Read the Full Video Transcript
Phillip Koo: Hi, my name is Philip Koo, and welcome to UroToday. Today, we have a very special segment, where we're going to discuss the new PSMA PET/CT:Joint EANM, SNMMI procedure guideline for PSMA, and it's version 2.0. And to discuss this, we have the first and senior authors of this paper, who make up the SN team from Germany, Dr. Wolfgang Fendler and Dr. Ken Herrmann, who are both very familiar to us. So thank you guys for joining us today.
Wolfgang Fender: Thank you for having us.
Ken Herrmann: It's a pleasure to be here.
Phillip Koo: Great. So it's a landmark paper. I think it's a great way to sort of kick off the New Year. Can you tell us a little bit about what makes this manuscript so special?
Ken Herrmann: Maybe I start off by saying that, a couple of years ago, when I was already part of the EANM Oncology Committee and we decided to use actually PSMA imaging quite a bit in Europe, we figured we get a lot of questions how to do it, when to do it. We decided probably it's way too early to come up with the clinical guideline, but maybe it's a way that we put together as many people from different centers as possible to agree on a framework on how to use PSMA PET. And this was, and please correct me, I think, 2017, 2018, when this was published.
And we decided now that, obviously PSMA has progressed, PSMA PET has progressed, as part of clinical guidelines, we now have a couple of approved PSMA PET tracers, not only guidelines 68 but also through 18, that it is time actually to combine them. And this is when, again, me, as a chair of the EANM Oncology Committee, I needed someone to do the hard work and actually put this work together. And I was lucky enough to have the opportunity to reach out to Wolfgang. And maybe Wolfgang, you tell us a little bit, what was a big change of bringing now actually a class of imaging guidelines?
Wolfgang Fender: Yeah, I totally agree. I also see the specialty, or what is special about the guideline is the broad data and the broad background that we currently have, but which is also a challenge in a way to form these guidelines. So we have so much data on imaging on PSMA imaging for different ligands that we had to implement and combine. And the way we try to approach this challenge is to find a way that we formalize them as a common class of ligands. So we propose them to be kind of equivalent or equal, in terms of their diagnostic properties, with some specialties in their pitfalls and interpretations.
It's like different juices have different taste, but in the end, they kind of all work for imaging. And I think the second challenge is, of course, is it was a joint work of two societies of many authors to bring everyone together and to find common statements, to agree on common statements. In the end, I think it worked out very well to have common recommendations of two societies and 27 authors on those ligands.

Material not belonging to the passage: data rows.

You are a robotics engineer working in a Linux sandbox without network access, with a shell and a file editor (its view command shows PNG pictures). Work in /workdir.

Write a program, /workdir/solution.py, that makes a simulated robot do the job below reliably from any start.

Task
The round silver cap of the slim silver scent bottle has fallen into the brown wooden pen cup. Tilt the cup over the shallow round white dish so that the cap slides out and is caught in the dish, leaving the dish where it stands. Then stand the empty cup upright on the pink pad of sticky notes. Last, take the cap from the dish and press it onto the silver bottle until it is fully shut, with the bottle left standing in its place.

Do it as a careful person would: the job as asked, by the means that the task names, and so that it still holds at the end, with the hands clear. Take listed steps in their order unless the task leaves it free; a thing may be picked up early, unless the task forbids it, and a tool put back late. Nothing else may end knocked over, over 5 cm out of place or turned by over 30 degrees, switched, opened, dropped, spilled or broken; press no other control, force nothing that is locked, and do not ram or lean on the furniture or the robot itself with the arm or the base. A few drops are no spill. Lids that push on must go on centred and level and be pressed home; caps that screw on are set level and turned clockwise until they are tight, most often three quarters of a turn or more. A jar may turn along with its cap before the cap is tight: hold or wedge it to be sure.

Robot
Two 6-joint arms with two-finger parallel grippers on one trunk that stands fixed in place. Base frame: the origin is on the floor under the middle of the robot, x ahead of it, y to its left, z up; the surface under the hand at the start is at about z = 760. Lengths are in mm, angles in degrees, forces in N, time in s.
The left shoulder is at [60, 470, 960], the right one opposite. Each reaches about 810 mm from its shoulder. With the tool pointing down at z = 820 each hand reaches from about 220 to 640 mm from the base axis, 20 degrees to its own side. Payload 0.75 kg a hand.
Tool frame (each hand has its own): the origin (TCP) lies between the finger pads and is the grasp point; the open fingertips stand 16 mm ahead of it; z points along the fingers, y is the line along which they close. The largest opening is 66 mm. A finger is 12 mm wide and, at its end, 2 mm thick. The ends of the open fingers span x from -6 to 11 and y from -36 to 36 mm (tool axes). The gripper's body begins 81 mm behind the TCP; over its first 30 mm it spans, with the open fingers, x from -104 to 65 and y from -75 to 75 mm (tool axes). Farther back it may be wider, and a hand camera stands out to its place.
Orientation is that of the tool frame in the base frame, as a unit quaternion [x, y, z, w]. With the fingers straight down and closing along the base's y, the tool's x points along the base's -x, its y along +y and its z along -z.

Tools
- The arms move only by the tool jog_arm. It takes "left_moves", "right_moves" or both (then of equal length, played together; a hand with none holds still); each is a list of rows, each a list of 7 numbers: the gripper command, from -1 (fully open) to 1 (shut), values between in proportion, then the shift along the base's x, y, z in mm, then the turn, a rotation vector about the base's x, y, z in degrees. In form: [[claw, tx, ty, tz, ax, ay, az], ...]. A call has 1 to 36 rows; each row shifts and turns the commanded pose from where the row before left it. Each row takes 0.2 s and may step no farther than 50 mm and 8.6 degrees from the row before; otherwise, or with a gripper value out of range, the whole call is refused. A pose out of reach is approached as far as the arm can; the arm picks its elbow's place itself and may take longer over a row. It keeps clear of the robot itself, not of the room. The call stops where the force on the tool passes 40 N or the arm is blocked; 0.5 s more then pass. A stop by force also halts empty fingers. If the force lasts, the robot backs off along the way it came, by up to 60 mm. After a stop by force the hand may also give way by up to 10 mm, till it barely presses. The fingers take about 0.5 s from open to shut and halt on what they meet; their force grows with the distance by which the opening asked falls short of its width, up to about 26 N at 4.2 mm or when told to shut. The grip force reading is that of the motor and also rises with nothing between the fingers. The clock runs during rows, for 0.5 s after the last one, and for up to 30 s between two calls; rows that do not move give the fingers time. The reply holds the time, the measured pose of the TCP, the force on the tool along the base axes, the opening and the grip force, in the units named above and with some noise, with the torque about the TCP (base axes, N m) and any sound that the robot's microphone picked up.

And I think the authors and the teams did a great job to approach this guideline.
Phillip Koo: That's a monumental task when you talk about 27 authors and two of the sort of long-standing societies with nuclear medicine. It's pretty amazing, and it takes great leadership. So thank you guys. So Wolfgang, maybe you could sort of talk to us about some of the differences in this version 2.0 versus the original paper, a few years ago.
Wolfgang Fender: So there was a huge need, practical need for us to make an update. And this came from new ligands and new types of imaging that were available. Those were the F18 ligands. So they are more practical. They have been used especially in Europe, but also more often in the US now. And we had to implement them in the new guideline. They have not been part of the first one, but we had to implement them and make recommendations. And this was really one of the major updates that we increased from few ligands from few gallium imaging to five candidate imaging ligands, including F18, and to make recommendations that kind of work for all of these ligands together.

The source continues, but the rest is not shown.